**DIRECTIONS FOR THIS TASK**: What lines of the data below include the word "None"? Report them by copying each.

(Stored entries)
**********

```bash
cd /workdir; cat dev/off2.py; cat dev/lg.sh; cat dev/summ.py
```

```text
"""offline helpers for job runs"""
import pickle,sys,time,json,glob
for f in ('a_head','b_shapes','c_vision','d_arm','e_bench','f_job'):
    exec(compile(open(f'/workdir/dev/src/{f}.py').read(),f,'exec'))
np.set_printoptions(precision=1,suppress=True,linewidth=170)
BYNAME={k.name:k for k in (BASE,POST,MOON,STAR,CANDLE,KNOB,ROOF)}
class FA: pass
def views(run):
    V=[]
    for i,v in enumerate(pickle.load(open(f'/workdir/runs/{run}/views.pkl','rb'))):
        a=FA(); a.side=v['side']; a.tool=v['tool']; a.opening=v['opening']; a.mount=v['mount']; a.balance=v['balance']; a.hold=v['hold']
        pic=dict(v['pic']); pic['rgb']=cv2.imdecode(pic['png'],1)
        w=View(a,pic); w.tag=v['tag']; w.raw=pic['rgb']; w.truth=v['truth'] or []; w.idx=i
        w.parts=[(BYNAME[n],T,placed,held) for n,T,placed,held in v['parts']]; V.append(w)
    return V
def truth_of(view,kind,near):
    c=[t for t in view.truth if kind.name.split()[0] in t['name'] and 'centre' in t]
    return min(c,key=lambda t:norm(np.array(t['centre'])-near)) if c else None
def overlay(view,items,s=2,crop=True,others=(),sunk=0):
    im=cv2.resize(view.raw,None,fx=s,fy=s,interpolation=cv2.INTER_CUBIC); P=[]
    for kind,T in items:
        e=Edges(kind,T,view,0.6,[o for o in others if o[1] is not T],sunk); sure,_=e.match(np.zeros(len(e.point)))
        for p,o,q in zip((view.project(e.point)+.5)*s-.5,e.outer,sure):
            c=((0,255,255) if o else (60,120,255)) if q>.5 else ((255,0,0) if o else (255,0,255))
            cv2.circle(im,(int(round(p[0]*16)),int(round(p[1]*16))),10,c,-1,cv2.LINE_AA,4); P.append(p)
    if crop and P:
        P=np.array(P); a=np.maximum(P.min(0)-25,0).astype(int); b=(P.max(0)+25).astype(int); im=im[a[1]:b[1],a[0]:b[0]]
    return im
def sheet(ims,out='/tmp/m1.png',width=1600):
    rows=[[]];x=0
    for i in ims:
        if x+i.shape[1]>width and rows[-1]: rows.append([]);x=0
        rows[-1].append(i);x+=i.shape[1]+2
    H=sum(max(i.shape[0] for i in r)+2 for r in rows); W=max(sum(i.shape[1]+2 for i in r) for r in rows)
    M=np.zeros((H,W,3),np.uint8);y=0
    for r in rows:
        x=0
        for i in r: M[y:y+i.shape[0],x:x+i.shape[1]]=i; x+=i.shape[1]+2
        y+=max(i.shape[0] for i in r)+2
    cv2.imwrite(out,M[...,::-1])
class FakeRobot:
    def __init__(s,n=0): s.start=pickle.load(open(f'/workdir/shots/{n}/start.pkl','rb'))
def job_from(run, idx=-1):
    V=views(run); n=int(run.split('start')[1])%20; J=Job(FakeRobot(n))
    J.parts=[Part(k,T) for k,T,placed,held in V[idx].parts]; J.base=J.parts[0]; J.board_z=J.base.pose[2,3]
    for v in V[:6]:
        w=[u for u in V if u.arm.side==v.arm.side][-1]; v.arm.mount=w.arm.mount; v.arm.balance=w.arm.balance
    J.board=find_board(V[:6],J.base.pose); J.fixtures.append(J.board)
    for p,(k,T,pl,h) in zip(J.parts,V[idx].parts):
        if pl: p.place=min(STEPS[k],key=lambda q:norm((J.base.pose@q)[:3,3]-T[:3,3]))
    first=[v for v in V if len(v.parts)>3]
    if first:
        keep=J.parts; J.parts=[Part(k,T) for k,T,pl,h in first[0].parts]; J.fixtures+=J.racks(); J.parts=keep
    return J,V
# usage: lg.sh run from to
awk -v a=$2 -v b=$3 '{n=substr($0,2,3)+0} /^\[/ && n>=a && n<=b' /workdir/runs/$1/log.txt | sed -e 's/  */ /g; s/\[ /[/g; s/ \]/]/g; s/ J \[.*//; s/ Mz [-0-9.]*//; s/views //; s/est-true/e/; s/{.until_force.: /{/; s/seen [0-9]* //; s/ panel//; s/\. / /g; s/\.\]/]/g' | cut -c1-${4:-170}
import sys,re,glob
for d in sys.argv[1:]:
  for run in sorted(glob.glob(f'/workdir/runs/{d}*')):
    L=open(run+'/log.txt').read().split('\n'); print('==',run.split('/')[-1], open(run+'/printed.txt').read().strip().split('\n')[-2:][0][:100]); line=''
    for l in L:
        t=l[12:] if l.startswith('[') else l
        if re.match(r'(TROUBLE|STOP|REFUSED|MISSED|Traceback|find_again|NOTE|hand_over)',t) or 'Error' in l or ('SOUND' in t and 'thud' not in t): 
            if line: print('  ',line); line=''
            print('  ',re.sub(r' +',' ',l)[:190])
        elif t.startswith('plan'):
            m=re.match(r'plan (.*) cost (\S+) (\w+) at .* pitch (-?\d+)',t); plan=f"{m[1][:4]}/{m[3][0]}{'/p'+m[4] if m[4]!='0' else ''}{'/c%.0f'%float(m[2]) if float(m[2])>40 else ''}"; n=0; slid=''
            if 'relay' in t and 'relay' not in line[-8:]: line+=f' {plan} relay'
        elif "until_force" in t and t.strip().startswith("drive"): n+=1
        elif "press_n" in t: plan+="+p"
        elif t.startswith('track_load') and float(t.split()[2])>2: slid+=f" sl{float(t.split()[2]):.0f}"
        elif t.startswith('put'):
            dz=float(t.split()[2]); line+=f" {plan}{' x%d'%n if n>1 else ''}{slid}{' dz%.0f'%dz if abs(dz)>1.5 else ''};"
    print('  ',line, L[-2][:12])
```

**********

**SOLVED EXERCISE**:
    return min(c,key=lambda t:norm(np.array(t['centre'])-near)) if c else None
    im=cv2.resize(view.raw,None,fx=s,fy=s,interpolation=cv2.INTER_CUBIC); P=[]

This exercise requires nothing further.